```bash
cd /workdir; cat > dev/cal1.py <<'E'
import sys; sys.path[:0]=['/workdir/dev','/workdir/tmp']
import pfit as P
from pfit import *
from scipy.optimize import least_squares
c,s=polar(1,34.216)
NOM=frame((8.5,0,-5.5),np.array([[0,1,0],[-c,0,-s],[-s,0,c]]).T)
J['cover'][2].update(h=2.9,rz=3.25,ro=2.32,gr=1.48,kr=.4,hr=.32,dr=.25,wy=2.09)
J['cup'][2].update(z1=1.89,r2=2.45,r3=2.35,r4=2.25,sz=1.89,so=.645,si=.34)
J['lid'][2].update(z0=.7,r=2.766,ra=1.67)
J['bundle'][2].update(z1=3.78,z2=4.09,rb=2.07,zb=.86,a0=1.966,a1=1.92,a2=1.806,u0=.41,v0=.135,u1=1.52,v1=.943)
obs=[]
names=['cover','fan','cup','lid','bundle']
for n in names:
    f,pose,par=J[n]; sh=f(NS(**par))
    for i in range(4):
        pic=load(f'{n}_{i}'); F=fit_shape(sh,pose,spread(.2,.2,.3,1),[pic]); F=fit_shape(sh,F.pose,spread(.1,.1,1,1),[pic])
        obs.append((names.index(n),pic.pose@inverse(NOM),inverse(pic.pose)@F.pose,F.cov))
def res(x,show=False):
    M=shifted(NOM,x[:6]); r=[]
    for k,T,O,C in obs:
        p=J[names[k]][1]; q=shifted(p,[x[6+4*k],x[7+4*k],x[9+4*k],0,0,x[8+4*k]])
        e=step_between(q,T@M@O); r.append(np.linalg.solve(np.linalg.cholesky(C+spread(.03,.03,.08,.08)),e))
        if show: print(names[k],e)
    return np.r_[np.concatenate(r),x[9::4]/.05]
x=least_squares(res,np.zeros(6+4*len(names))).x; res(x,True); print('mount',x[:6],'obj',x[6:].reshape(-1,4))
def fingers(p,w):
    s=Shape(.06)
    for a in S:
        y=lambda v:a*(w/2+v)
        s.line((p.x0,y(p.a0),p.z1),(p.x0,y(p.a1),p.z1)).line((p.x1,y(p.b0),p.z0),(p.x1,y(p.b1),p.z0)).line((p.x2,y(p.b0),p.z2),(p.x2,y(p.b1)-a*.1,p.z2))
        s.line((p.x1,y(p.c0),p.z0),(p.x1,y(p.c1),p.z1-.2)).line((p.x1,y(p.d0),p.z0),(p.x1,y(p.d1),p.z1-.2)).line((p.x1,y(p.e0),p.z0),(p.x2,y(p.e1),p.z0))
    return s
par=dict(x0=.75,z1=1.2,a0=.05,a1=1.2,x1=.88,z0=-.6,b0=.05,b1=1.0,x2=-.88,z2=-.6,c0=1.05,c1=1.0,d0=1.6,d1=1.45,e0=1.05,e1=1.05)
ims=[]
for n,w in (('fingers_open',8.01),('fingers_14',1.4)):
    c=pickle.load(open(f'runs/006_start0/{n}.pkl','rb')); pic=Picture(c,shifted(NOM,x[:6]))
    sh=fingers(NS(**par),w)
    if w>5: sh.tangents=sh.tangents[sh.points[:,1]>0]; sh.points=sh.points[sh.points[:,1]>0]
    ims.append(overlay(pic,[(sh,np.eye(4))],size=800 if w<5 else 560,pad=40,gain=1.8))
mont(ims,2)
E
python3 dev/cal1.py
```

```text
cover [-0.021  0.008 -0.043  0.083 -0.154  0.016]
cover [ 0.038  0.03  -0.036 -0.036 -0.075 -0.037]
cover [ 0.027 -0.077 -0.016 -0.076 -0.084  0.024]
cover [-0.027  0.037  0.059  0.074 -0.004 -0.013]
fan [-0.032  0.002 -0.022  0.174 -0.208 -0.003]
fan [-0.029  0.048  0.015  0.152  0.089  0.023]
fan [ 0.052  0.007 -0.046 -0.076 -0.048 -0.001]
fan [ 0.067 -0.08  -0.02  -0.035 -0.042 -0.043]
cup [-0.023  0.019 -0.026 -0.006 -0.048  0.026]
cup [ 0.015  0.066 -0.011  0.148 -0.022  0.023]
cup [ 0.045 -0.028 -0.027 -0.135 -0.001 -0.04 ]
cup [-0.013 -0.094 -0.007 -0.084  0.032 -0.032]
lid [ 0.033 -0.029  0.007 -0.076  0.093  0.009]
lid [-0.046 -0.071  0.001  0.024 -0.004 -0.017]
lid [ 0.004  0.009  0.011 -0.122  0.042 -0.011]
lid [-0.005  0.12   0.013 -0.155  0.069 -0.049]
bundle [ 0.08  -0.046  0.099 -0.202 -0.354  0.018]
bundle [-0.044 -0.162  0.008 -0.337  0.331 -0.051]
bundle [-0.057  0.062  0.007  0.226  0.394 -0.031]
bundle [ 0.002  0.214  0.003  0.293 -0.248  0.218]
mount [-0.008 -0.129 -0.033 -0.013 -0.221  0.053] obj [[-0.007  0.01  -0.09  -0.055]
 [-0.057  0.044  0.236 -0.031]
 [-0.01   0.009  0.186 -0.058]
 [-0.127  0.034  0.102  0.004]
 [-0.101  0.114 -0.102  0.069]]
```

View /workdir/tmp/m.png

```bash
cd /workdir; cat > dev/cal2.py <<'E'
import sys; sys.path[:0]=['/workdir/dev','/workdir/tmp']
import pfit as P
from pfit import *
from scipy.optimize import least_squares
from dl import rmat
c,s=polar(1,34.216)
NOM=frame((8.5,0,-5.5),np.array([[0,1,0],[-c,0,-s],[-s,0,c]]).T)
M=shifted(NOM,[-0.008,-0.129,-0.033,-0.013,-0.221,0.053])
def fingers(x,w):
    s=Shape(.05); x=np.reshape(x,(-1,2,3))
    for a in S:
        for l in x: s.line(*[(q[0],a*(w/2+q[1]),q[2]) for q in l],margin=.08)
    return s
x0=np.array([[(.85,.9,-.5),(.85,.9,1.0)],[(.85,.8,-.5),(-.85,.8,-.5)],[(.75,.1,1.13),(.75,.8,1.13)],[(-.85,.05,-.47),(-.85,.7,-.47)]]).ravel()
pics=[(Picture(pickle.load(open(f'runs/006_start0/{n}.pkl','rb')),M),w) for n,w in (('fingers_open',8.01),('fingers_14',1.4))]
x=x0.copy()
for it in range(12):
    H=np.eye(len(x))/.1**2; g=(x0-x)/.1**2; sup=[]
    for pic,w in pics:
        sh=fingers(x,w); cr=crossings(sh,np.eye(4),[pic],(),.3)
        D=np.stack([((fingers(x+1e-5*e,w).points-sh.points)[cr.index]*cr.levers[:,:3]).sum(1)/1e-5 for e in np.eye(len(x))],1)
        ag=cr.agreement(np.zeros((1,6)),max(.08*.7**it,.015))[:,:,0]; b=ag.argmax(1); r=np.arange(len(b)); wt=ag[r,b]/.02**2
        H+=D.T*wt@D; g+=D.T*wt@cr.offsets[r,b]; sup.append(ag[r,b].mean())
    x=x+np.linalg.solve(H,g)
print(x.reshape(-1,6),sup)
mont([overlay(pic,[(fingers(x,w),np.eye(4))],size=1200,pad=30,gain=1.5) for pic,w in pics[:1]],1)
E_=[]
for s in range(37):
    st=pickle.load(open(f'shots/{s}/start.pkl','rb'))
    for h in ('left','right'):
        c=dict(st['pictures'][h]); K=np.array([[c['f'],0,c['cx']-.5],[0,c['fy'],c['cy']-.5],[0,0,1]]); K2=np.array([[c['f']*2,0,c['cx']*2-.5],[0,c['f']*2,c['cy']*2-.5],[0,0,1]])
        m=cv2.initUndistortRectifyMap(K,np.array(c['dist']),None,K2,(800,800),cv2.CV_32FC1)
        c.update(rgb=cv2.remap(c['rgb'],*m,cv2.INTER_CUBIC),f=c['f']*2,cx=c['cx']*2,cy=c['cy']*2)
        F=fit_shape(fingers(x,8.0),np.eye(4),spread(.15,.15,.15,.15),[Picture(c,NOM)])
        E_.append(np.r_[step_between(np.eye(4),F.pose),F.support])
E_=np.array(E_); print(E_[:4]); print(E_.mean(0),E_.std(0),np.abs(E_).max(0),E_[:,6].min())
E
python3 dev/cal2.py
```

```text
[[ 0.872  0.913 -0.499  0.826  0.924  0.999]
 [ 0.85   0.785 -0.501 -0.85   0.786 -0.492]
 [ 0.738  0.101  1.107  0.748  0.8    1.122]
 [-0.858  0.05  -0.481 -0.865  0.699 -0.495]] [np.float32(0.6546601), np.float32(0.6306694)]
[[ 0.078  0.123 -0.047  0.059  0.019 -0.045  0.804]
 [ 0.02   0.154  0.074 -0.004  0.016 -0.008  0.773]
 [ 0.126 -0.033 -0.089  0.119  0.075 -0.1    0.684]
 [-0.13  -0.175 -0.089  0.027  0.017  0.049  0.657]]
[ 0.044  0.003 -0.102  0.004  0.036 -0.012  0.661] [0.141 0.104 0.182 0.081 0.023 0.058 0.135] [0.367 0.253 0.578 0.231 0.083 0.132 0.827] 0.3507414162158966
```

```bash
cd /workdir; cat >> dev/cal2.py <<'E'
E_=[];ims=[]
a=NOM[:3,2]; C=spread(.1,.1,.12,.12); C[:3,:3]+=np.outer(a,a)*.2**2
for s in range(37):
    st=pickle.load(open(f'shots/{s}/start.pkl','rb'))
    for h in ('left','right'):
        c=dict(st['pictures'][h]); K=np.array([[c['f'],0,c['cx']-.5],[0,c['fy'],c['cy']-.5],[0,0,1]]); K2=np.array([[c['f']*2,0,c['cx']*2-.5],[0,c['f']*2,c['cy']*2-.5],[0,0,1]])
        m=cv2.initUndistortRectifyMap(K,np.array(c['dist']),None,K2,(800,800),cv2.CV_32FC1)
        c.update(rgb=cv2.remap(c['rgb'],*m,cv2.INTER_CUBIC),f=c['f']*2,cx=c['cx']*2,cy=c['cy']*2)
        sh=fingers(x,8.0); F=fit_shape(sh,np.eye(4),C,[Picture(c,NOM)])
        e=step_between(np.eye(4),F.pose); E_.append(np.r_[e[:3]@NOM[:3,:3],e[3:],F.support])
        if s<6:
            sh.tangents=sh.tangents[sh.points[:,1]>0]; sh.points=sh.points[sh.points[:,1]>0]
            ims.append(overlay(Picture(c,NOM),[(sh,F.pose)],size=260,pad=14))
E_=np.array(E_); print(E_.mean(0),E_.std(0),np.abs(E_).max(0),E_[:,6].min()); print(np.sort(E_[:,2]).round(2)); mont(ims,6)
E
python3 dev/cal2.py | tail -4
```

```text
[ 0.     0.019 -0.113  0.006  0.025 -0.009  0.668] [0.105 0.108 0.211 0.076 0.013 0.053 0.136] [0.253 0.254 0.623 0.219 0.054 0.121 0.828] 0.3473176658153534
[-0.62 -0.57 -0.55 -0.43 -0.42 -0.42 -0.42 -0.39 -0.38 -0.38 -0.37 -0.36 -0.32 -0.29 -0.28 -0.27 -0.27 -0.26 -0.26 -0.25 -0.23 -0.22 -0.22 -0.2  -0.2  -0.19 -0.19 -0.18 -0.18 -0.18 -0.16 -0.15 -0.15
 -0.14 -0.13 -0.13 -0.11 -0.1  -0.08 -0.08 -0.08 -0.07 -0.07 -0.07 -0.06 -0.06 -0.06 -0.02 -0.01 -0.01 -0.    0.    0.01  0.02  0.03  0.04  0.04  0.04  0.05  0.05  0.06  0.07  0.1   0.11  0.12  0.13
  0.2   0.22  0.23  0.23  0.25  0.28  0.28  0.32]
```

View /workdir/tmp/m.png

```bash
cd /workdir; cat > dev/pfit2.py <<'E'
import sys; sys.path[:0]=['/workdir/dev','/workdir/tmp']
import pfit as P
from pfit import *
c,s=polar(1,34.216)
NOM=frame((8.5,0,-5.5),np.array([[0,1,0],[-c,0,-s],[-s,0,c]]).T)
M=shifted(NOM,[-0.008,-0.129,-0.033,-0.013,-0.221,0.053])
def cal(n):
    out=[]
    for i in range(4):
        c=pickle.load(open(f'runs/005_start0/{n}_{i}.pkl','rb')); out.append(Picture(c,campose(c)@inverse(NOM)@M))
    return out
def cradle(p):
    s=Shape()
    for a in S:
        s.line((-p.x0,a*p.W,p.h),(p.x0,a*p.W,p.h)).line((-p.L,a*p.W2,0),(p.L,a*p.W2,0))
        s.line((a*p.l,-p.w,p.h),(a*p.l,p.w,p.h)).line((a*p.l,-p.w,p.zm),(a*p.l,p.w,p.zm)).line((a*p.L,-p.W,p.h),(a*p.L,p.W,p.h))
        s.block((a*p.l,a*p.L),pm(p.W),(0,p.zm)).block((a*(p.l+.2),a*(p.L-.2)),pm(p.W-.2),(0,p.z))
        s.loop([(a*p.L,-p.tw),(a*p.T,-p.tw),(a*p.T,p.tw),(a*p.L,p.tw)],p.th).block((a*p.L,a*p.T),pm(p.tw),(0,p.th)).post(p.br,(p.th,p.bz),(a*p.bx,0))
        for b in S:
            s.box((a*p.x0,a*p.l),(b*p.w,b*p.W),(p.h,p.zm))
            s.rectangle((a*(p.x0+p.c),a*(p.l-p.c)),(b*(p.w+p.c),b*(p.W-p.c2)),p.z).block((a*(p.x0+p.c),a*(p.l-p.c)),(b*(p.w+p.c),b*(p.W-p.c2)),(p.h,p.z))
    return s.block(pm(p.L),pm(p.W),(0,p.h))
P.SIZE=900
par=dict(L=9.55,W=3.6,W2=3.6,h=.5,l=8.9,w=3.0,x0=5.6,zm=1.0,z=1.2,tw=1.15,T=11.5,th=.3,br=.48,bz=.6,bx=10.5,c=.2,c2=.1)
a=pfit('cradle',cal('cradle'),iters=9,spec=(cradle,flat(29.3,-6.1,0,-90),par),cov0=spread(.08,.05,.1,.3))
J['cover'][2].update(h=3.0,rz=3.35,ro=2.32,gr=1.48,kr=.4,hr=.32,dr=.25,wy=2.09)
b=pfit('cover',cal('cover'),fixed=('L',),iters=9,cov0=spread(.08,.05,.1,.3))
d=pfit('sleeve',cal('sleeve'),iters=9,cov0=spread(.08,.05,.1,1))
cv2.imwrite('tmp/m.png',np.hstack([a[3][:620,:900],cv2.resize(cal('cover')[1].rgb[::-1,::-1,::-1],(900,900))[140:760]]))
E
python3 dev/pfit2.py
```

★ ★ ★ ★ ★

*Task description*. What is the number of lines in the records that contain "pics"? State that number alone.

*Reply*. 3